NTSB releases cause of 747 crash piloted by former MN man

This video, from 2013, might be the most shocking video of an aviation disaster ever recorded.

A Boeing 747 crashed while taking off from Bagram Air Base in Afghanistan.

A former Pine Island, Minn., man, Jeremy Lipka, 37, of Brooklyn, Mich., was the pilot.

Today, the National Transportation Safety Board released the cause.

The plane had been improperly loaded, it said in a summary released this afternoon.

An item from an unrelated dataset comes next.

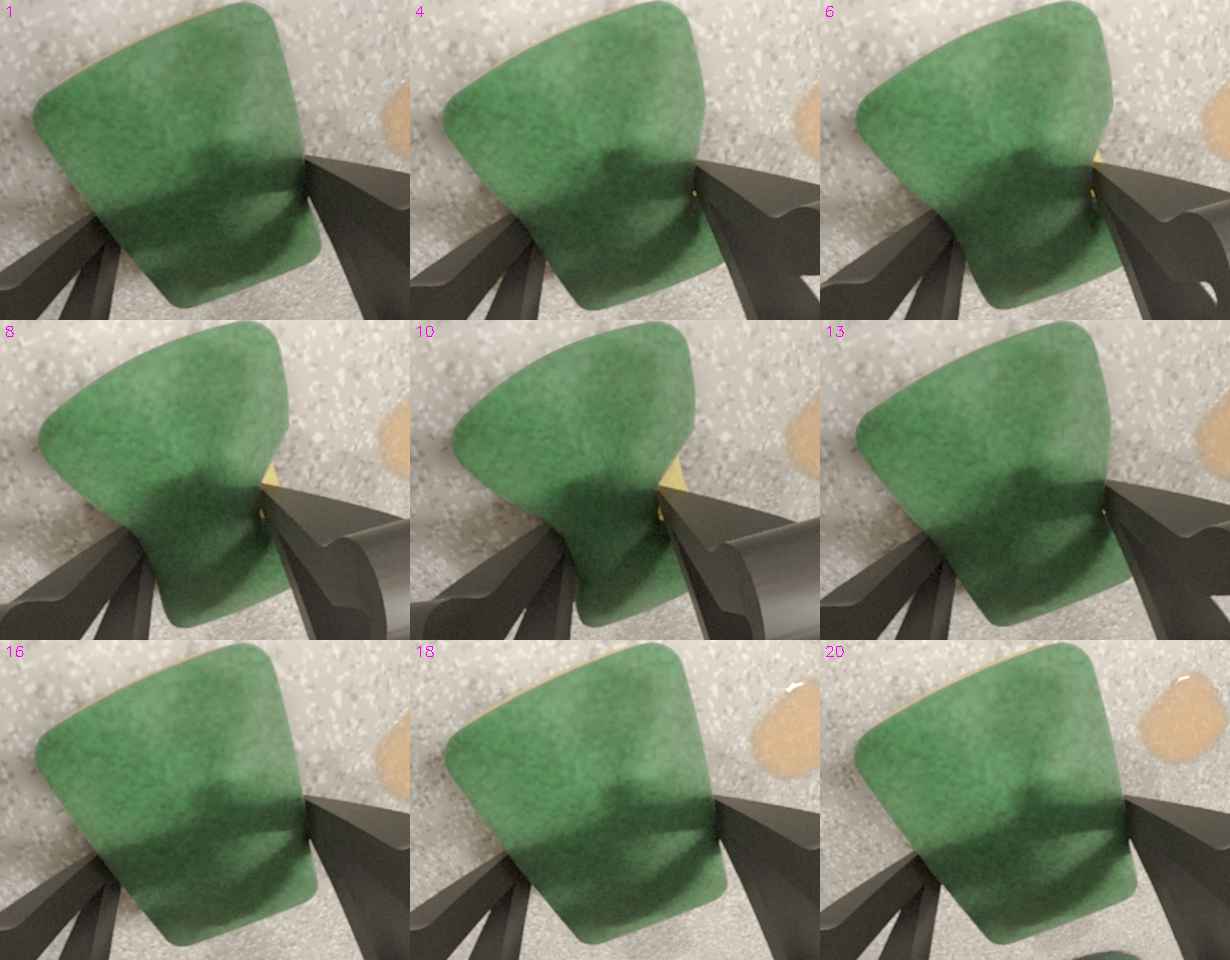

The airplane’s cargo included five mine-resistant ambush-protected (MRAP) vehicles secured onto pallets and shoring. Two vehicles were 12-ton MRAP all-terrain vehicles (M-ATVs) and three were 18-ton Cougars. The cargo represented the first time that National Airlines had attempted to transport five MRAP vehicles. These vehicles were considered a special cargo load because they could not be placed in unit load devices (ULDs) and restrained in the airplane using the locking capabilities of the airplane’s main deck cargo handling system.

Instead, the vehicles were secured to centerline-loaded floating pallets and restrained to the airplane’s main deck using tie-down straps. During takeoff, the airplane immediately climbed steeply then descended in a manner consistent with an aerodynamic stall.

The National Transportation Safety Board’s (NTSB) investigation found strong evidence that at least one of the MRAP vehicles (the rear M-ATV) moved aft into the tail section of the airplane, damaging hydraulic systems and horizontal stabilizer components such that it was impossible for the flight crew to regain pitch control of the airplane.

The likely reason for the aft movement of the cargo was that it was not properly restrained. National Airlines’ procedures in its cargo operations manual not only omitted required, safety-critical restraint information from the airplane manufacturer (Boeing) and the manufacturer of the main deck cargo handling system (Telair, which held a supplemental type certificate [STC] for the system) but also contained incorrect and unsafe methods for restraining cargo that cannot be contained in ULDs. The procedures did not correctly specify which components in the cargo system (such as available seat tracks) were available for use as tie-down attach points, did not define individual tie-down allowable loads, and did not describe the effect of measured strap angle on the capability of the attach fittings.

Because the load had shifted to the rear of the plane and damaged the controls, there was no way for the pilot to do the one thing that could’ve kept the plane flying: pointing the nose down to pick up airspeed.

The person in charge of loading the aircraft had been on duty for 21 hours, the NTSB said. And he was not trained in how to load the equipment.

The agency also said only one — not five — of the vehicles could have been safely transported in a 747.

Killed along with Lipka were Jamie Brokaw, 33, of Monrole, Mich.; Gary Stockdale, 51, of Romulus, Mich.; pilots Brad Hasler, 34, of Trenton, Mich.; first officer Rinku Summan, 32, of Canton, Mich.; loadmaster Michael Sheets, 36, of Ypsilanti, Mich.; and maintenance crewman Timothy Garrett, 51, of Louisville, Ky.